Wassim Al M. had “internalised IS ideology, rejected the Western way of life, and was convinced that a holy war against infidels must be waged worldwide,” prosecutors said, according to the AFP news agency.

He shouted “Allahu akbar”, or Allah is the greatest, after the attack, witnesses said.

Al M. was living in Leipzig, southwest of Berlin, and traveled to the capital to commit the attack, prosecutors said, adding he had been “driven by the escalation of the Middle East conflict.”

A copy of the Quran and a prayer mat were found in Al M.’s possession at the time of his arrest. The assault shocked Germany not only because of where it happened, but also because it occurred two days before the general election of Feb. 23. Immigration and security issues featured heavily in the campaigns ahead of the vote.

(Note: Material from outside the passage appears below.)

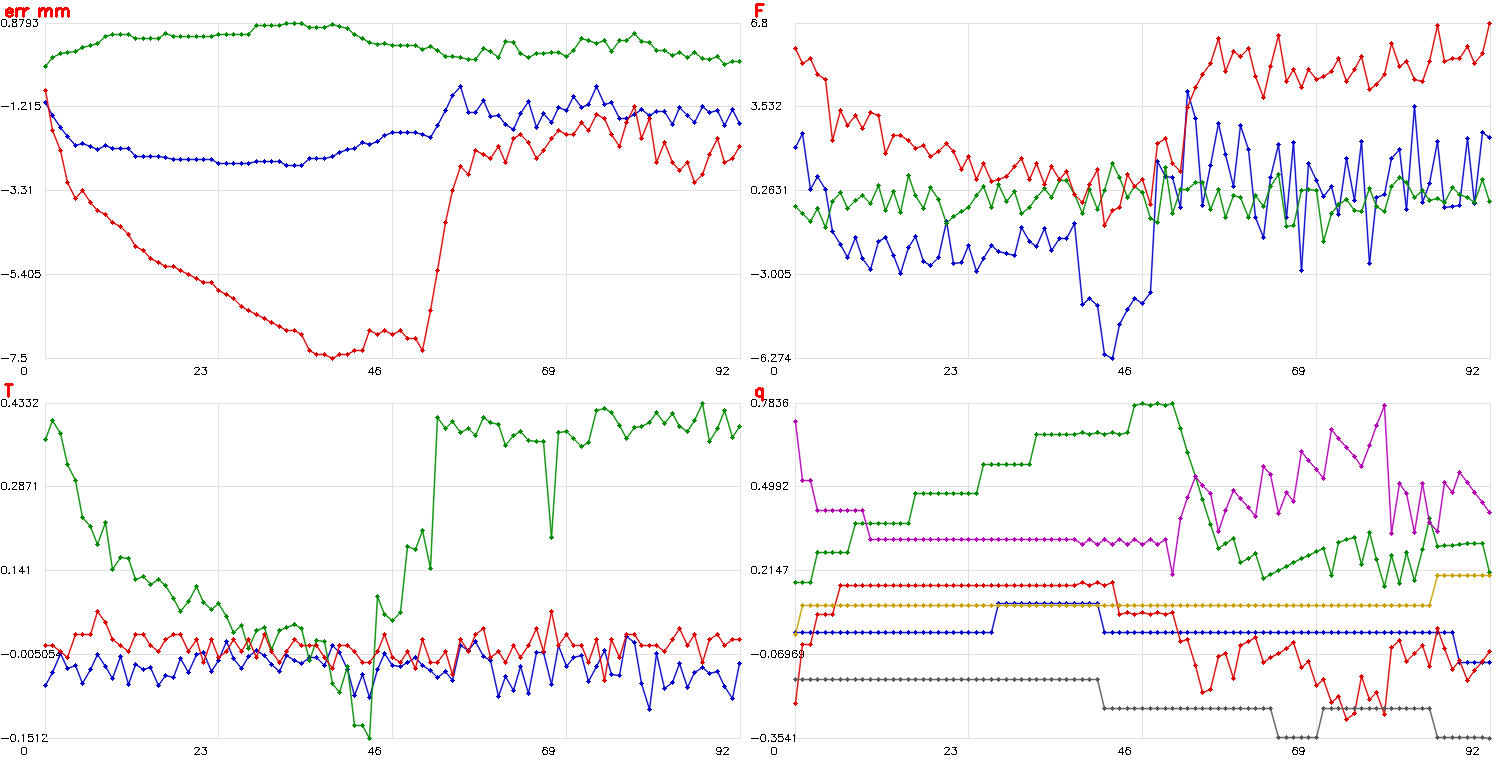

According to various estimates, about a million Syrians live in Germany. Former German Chancellor Angela Merkel allowed in millions of refugees from the Middle Eastern, often with little or no screening, during the Syrian Civil War.

The Syrian immigrants’ arrival coincided with a spike in antisemitic incidents, which peaked last year with an all-time high of 8,627 cases. The figure constituted an 80% increase over the 2023 total, according to the Federal Association of Research and Information on Antisemitism, or RIAS, which has tracked such incidents nationally since 2018 and in Berlin since 2015.

On average, the 2024 tally amounts to roughly 24 incidents per day last year—or one every hour—the nonprofit organization noted.